仕事の目的といってすぐに思い浮かぶのは「お金」でしょうが、じゃあ稼いだお金を何に使うのか。あくまでお金は、欲しいものを手に入れたり、家族を含め周囲の人をハッピーにしたりするための手段ではないでしょうか。とすると、仕事はその「手段を手に入れるための手段」でしかないですよね。
家族と過ごす時間は「サービス」などではありません。「あなたの人生の目的であり、本質」なのです。手段と目的をはき違え、手段が目的化してしまっている人はダサいのです。仕事でも同様のケースがあるでしょう。たとえばプレゼンテーション資料にこだわる人。本来は、やりたいプロジェクトを実現させるためのプレゼンなのに、うまく発表しようとして、資料をキレイに作りこむことに時間を割いてしまう人がいます。でも、肝心のプロジェクトが設計されていなければ、資料の美しさは無意味ですよね。
何の疑問もなく「家族サービス」と言ってしまう人は、本来の目的を見失い、手段が目的だと思い込んでしまっているかもしれません。目的あっての手段なのに…
私の知人で、まさにそのカン違いを知らずのうちにしてしまった人がいます。子供が生まれることをきっかけに「家族のため」を思って、それまでの仕事を投げ打って、フルコミッション営業の世界に入った人です。「自分さえ頑張れば、値札なんか気にせずに妻に服を買ってあげられる…」という気持ちで、集中するためにあえてオフィス近くにアパートを借りて住み、妻の住む実家にはほぼ帰らずに仕事に打ち込んだのです。

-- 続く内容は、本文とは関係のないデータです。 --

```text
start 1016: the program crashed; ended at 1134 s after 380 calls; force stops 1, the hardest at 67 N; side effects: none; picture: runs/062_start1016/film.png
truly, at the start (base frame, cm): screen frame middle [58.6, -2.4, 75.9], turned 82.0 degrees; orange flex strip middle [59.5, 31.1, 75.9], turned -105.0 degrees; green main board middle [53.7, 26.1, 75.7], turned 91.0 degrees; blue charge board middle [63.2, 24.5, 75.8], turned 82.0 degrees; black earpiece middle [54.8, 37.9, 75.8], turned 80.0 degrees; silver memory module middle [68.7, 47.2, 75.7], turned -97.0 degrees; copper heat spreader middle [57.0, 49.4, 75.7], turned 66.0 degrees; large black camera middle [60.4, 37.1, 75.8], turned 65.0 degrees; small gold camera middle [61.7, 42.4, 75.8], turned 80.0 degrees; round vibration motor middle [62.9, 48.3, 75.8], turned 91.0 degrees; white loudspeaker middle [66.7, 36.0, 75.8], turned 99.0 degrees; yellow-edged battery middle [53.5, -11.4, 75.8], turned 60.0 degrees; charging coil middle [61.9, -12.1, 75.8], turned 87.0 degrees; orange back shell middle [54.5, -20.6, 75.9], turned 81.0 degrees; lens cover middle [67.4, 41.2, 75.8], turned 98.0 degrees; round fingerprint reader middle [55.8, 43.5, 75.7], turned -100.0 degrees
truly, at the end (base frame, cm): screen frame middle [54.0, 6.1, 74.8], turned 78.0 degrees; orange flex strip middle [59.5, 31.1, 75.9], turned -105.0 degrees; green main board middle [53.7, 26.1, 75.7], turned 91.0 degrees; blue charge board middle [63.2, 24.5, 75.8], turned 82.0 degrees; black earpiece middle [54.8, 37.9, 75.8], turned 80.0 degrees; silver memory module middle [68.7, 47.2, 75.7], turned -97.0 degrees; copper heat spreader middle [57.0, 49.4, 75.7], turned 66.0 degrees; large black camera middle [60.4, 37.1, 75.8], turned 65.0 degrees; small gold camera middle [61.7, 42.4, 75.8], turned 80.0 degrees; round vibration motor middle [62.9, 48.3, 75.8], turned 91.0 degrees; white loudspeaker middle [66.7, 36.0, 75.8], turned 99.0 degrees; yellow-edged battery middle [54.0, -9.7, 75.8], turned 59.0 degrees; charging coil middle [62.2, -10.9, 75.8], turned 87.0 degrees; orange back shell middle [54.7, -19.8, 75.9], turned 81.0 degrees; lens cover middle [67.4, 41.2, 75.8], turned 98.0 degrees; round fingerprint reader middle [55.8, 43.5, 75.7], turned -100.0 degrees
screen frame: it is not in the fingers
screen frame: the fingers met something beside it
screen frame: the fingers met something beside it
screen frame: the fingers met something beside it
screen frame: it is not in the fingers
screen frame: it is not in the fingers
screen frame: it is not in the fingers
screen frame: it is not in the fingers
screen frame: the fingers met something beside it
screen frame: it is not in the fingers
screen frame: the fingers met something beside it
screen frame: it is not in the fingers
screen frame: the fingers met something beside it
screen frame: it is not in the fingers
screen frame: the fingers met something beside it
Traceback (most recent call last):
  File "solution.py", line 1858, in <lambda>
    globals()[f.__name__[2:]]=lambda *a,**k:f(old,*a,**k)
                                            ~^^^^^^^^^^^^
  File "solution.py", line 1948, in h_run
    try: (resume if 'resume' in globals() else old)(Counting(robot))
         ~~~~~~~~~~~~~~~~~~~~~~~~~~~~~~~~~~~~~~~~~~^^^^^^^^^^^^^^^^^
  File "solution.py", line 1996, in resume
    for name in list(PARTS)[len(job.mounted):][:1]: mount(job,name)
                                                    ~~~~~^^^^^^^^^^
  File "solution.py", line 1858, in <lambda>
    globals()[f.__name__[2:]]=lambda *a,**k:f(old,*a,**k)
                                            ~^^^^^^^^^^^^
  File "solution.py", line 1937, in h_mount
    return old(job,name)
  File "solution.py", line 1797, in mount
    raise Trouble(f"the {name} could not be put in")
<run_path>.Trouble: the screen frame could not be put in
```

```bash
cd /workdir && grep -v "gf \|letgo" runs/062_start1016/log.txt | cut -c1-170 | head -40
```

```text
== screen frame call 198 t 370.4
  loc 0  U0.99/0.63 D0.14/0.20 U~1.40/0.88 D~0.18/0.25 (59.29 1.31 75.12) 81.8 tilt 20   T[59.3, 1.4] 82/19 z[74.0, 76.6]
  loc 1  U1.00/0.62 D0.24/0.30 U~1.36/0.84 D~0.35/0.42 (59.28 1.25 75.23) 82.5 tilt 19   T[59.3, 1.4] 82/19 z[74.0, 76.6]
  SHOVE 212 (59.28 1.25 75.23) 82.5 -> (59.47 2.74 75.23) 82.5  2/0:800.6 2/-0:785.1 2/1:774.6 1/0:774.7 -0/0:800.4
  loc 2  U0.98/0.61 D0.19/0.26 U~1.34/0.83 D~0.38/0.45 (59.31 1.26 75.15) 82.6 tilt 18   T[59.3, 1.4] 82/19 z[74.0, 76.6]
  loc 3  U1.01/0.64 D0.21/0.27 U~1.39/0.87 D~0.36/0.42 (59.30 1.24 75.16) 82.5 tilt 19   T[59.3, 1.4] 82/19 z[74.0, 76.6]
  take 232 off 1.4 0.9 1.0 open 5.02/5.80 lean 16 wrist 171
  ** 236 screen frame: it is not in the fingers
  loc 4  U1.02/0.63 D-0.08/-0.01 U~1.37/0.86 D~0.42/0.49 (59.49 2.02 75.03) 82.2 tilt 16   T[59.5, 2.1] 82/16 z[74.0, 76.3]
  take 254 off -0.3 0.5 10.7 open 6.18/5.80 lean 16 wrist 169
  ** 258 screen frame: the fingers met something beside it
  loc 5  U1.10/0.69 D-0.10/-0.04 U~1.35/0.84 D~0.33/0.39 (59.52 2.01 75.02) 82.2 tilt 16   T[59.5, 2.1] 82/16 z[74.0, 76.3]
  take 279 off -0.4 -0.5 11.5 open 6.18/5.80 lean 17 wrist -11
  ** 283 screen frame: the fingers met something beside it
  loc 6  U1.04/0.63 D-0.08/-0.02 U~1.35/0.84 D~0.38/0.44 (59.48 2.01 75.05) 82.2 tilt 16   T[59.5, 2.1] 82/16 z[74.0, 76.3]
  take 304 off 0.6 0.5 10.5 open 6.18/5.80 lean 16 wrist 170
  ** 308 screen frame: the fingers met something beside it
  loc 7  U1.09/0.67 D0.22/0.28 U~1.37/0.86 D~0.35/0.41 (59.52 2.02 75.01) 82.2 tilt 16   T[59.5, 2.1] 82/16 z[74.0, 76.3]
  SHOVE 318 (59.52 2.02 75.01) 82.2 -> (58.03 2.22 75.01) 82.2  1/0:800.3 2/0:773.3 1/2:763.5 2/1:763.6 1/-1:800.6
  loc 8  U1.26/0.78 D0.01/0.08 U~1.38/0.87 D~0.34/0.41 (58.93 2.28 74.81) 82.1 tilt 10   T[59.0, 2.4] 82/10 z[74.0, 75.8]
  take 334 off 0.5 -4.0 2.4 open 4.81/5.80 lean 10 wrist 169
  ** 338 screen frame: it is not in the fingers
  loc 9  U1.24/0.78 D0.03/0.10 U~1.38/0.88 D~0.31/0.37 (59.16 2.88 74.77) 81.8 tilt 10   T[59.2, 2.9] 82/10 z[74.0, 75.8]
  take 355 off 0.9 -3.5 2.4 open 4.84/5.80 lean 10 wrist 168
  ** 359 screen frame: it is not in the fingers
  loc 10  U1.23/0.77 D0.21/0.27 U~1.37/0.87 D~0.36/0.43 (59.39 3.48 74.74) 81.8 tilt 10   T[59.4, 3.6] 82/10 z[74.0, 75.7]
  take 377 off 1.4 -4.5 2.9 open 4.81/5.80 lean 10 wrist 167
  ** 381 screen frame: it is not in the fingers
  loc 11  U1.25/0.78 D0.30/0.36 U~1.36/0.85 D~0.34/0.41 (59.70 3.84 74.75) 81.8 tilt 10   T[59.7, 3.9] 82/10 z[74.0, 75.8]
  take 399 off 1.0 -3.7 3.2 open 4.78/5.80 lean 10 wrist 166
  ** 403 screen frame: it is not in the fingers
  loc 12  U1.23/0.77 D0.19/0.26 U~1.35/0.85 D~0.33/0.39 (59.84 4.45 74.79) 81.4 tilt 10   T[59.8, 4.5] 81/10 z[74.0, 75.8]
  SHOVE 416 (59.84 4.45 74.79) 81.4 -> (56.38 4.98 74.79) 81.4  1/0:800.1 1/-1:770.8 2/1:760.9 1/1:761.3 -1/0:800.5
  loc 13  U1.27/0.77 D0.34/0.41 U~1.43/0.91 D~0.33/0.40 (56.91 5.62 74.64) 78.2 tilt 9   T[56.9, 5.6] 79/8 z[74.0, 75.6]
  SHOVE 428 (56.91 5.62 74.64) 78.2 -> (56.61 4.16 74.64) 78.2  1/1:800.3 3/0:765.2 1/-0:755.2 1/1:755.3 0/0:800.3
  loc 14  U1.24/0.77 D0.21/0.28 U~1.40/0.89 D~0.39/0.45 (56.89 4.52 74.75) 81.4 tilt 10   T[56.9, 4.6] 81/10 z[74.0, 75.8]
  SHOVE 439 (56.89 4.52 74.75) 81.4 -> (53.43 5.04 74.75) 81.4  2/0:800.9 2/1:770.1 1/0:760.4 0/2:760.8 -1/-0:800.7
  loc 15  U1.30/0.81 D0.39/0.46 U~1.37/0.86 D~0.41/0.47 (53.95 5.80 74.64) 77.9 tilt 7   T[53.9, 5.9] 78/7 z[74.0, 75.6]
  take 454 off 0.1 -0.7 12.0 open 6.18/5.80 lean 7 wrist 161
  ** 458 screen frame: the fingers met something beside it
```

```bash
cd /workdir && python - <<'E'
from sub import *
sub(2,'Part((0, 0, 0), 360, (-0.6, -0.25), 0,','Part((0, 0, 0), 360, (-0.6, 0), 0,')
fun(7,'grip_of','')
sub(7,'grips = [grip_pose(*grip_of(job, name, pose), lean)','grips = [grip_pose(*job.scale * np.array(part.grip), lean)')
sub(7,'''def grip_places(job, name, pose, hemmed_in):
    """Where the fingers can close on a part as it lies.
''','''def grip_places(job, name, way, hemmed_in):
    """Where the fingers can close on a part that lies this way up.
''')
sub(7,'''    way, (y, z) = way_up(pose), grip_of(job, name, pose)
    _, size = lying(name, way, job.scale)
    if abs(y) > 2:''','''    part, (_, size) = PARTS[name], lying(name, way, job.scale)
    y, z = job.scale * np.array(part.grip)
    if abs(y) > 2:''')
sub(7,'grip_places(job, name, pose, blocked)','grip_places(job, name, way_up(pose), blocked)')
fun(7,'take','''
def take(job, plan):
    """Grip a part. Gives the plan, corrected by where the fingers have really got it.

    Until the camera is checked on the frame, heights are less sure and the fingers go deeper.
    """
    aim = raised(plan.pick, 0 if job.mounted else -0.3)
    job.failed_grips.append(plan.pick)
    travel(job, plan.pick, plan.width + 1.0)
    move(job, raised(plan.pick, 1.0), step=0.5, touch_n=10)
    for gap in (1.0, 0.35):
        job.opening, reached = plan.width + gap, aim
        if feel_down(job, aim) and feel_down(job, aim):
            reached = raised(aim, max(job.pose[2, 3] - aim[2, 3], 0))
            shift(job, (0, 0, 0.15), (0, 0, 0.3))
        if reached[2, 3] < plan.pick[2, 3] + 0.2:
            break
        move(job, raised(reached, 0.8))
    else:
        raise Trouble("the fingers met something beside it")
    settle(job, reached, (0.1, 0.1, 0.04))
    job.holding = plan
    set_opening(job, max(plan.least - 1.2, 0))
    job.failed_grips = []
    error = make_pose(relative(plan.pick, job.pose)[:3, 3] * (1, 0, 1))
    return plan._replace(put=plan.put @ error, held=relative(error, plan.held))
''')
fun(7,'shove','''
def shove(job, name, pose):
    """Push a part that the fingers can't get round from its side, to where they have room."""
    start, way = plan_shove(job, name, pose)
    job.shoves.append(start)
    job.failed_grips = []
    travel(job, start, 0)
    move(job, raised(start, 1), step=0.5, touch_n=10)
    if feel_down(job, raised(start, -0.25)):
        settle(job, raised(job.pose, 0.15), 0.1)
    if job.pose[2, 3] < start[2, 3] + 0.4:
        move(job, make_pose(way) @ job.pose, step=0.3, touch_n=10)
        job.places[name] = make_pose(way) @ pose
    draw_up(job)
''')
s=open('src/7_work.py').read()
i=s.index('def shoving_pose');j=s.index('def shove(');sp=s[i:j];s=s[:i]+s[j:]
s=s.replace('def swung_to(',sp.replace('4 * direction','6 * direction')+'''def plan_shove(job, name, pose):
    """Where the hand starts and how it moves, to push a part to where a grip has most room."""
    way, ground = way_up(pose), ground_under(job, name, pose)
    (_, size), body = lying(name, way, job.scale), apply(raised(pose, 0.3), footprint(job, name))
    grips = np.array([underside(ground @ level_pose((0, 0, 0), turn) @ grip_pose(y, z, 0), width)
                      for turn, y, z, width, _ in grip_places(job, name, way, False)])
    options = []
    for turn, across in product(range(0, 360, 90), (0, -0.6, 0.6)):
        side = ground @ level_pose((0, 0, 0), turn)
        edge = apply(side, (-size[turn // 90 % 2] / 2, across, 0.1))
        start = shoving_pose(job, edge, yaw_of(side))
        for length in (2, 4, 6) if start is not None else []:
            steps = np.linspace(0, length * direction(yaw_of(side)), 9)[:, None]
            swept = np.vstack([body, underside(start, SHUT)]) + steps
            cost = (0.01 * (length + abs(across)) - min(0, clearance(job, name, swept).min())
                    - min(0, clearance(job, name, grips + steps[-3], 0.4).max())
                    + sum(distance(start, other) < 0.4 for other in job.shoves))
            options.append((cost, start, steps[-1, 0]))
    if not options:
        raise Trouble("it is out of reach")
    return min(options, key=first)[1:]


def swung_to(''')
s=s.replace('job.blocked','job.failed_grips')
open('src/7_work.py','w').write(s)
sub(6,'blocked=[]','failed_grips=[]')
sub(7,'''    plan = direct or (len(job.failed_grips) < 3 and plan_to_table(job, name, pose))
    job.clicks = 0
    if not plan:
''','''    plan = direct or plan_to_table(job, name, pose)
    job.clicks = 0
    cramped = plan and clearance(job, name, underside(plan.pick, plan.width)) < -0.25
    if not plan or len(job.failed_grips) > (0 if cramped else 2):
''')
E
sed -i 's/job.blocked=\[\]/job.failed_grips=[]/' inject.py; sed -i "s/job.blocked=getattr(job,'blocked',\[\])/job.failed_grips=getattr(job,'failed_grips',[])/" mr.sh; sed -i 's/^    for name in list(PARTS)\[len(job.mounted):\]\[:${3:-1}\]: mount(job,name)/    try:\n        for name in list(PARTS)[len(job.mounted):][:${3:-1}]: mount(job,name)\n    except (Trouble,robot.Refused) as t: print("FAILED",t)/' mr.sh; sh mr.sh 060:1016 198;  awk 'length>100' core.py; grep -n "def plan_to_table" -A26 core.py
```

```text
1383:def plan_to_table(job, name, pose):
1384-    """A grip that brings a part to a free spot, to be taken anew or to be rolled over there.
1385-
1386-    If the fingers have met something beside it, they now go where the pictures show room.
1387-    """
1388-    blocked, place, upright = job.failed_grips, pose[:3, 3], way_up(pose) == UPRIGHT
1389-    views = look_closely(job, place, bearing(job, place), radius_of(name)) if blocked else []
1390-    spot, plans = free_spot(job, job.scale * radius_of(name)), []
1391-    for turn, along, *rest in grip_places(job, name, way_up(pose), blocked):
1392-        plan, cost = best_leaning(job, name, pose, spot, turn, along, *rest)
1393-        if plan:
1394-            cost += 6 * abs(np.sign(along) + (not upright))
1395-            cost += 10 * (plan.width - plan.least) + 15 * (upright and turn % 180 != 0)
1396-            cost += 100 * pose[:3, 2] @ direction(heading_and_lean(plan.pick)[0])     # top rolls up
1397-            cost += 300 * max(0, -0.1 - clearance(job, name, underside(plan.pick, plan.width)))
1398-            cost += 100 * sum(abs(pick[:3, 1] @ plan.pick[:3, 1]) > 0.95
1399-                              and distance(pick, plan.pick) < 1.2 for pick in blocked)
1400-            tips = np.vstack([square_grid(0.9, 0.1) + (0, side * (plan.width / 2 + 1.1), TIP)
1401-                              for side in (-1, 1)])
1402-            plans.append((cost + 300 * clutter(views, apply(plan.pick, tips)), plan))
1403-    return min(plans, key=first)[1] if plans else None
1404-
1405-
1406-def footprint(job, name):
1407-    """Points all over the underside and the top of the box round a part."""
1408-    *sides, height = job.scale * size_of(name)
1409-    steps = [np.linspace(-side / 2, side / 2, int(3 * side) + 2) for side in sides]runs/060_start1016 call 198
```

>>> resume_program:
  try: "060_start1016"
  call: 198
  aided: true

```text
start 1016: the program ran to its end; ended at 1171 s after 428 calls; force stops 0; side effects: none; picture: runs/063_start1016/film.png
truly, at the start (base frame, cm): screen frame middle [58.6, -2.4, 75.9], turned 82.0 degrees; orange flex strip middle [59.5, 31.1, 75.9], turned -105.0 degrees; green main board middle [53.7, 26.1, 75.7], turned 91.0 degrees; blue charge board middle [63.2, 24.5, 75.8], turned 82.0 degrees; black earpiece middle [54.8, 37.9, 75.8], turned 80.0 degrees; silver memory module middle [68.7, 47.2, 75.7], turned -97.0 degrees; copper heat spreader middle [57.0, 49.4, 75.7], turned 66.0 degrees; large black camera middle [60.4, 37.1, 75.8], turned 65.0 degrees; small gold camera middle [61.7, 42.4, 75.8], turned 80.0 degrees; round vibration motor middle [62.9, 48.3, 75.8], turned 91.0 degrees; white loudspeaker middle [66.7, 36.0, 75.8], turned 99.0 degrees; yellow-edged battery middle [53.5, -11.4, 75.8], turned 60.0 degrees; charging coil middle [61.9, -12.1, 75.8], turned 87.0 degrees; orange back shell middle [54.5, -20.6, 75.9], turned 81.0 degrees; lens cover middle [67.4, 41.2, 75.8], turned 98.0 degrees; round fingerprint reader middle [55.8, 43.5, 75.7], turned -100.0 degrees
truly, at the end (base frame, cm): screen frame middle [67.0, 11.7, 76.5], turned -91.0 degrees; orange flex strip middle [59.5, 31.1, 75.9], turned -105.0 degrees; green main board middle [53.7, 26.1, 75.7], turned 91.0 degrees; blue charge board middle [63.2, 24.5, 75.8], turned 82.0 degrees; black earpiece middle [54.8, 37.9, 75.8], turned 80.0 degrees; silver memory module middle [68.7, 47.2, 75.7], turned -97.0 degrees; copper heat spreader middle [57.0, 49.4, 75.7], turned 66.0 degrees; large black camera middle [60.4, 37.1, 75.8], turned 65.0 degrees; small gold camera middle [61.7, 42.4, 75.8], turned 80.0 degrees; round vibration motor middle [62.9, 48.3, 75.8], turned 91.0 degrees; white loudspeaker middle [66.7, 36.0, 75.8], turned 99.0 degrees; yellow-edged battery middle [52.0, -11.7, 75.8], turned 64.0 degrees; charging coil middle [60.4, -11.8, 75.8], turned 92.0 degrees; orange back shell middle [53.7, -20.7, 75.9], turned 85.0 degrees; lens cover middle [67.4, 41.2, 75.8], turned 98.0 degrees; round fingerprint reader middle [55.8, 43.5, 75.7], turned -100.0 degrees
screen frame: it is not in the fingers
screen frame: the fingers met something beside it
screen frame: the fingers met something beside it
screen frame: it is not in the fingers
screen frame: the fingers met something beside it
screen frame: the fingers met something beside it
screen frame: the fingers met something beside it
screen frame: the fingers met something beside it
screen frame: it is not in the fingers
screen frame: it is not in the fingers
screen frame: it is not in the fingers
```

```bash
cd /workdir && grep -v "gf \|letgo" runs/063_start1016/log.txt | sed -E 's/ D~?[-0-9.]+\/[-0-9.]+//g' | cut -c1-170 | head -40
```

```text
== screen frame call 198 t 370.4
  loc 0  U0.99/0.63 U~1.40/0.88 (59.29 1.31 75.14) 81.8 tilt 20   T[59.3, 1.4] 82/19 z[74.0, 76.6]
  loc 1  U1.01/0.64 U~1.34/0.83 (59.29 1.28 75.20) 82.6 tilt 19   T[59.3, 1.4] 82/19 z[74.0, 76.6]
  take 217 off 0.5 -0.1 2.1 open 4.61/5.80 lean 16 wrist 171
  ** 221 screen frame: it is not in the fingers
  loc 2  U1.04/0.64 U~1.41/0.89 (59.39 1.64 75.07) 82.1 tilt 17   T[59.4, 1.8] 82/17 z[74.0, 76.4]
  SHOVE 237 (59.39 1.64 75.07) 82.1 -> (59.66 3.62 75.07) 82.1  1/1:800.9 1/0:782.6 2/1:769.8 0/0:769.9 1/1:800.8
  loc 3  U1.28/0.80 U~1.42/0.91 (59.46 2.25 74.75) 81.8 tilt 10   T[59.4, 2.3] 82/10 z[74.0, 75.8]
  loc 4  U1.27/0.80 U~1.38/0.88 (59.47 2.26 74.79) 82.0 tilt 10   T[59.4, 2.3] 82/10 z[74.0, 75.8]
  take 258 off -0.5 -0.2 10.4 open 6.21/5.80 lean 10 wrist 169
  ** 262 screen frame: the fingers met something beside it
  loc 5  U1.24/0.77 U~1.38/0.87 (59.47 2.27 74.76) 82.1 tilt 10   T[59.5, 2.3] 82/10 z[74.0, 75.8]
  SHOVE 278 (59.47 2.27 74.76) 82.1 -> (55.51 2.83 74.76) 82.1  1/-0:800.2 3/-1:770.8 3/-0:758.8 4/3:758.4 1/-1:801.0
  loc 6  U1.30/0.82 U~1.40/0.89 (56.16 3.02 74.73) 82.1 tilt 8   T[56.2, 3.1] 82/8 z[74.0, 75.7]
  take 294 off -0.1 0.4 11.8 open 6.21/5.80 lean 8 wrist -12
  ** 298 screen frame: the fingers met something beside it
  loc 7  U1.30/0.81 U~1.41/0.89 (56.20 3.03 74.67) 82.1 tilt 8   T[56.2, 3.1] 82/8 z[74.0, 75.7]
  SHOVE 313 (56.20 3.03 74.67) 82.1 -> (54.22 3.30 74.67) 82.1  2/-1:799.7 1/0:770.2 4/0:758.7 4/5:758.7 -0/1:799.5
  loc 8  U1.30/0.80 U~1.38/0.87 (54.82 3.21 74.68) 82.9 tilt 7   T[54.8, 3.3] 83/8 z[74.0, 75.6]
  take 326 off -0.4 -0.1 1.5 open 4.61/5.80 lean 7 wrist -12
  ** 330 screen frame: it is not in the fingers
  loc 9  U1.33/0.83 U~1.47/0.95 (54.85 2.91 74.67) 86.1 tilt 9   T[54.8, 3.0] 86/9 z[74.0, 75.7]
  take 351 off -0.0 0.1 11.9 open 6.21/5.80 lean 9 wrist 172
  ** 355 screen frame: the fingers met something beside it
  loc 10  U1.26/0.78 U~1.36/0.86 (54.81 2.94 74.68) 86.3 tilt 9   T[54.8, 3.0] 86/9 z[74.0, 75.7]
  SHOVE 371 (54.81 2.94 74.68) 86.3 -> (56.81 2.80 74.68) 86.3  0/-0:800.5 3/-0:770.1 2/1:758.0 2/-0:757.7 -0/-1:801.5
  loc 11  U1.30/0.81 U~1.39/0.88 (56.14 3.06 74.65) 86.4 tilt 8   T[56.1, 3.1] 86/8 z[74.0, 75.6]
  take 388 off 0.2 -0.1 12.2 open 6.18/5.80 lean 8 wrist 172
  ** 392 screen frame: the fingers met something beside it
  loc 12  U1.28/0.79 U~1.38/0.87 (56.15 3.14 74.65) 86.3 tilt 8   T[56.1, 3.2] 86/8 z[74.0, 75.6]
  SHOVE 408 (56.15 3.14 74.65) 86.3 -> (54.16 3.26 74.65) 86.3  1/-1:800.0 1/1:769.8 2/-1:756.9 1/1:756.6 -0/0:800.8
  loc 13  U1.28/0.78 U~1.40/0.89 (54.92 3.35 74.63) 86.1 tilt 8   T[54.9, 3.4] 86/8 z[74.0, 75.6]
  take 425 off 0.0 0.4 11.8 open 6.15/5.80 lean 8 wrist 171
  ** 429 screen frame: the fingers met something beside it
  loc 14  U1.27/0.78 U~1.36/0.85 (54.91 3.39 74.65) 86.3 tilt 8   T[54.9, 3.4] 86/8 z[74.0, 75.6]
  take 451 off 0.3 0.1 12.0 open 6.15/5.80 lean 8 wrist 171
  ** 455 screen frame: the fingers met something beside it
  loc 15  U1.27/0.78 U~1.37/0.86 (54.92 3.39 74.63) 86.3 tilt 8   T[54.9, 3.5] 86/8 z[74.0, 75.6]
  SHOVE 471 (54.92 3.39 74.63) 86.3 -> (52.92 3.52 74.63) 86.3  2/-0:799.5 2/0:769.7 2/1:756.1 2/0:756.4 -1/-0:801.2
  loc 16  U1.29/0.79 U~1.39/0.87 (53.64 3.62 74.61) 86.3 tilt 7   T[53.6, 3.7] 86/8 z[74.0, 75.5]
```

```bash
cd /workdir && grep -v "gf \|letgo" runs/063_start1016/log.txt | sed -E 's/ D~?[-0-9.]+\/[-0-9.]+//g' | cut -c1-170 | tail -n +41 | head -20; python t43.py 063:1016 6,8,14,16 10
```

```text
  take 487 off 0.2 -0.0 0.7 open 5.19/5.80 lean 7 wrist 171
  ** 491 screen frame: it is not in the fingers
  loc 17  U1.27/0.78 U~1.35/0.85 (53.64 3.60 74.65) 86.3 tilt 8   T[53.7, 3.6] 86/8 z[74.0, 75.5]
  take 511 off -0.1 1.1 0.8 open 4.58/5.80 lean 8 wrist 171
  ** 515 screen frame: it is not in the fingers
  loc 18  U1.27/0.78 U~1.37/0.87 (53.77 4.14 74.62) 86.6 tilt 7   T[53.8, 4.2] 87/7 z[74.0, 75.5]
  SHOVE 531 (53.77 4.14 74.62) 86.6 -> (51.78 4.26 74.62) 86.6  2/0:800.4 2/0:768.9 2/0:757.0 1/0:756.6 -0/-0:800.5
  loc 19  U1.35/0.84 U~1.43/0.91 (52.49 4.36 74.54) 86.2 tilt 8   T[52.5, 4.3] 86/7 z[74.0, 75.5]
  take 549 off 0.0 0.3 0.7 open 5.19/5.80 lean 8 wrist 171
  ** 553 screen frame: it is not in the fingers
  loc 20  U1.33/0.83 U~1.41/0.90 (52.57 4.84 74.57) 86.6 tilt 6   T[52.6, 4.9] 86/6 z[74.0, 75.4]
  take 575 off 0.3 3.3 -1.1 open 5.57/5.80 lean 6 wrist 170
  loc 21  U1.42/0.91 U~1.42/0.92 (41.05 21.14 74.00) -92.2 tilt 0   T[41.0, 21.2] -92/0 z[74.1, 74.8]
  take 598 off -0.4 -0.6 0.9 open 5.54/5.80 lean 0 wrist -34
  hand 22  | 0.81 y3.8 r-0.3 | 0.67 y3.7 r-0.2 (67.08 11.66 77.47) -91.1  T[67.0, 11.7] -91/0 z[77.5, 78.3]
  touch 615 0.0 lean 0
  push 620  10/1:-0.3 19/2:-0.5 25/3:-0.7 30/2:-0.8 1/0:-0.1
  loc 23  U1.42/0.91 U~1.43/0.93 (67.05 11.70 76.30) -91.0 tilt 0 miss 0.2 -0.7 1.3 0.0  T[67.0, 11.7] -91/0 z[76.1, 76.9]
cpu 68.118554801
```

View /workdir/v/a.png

結果、努力の甲斐あって彼は全社でもトップクラスの営業成績を記録しました。彼は喜び勇んで業績を妻に報告しましたが、てっきり喜んでくれると思っていた彼女は、浮かない顔をしています。実は、育児がはじめての彼女にとっては子供のちょっとした体調変化も不安で、夫には近くにいてほしかったのですね。育児に協力とまではいかなくとも、ちょっと愚痴を聴く程度でもしてほしかったのでした。しかし、「家族のため」なんだからいいだろう…という考えもあったようで、仕事に熱心に打ち込んでいる彼は気づかなかったのですね。喜んでくれない妻に、彼は「誰のために仕事してると思ってるんだ!」と叫びそうになりました。
しかし、妻の一声の方が早かったのです。
「まさか、『誰のために仕事してると思ってるんだ!』なんて言わないでよね!!」
幸いだったのは、この一声で彼自身が「手段が目的化している」ことに気づけたところです。それからは「自分の人生にとって本当に大切なことは家族だ」という優先順位を明確にもって仕事をしており、家庭も円満、仕事も順調にいっています。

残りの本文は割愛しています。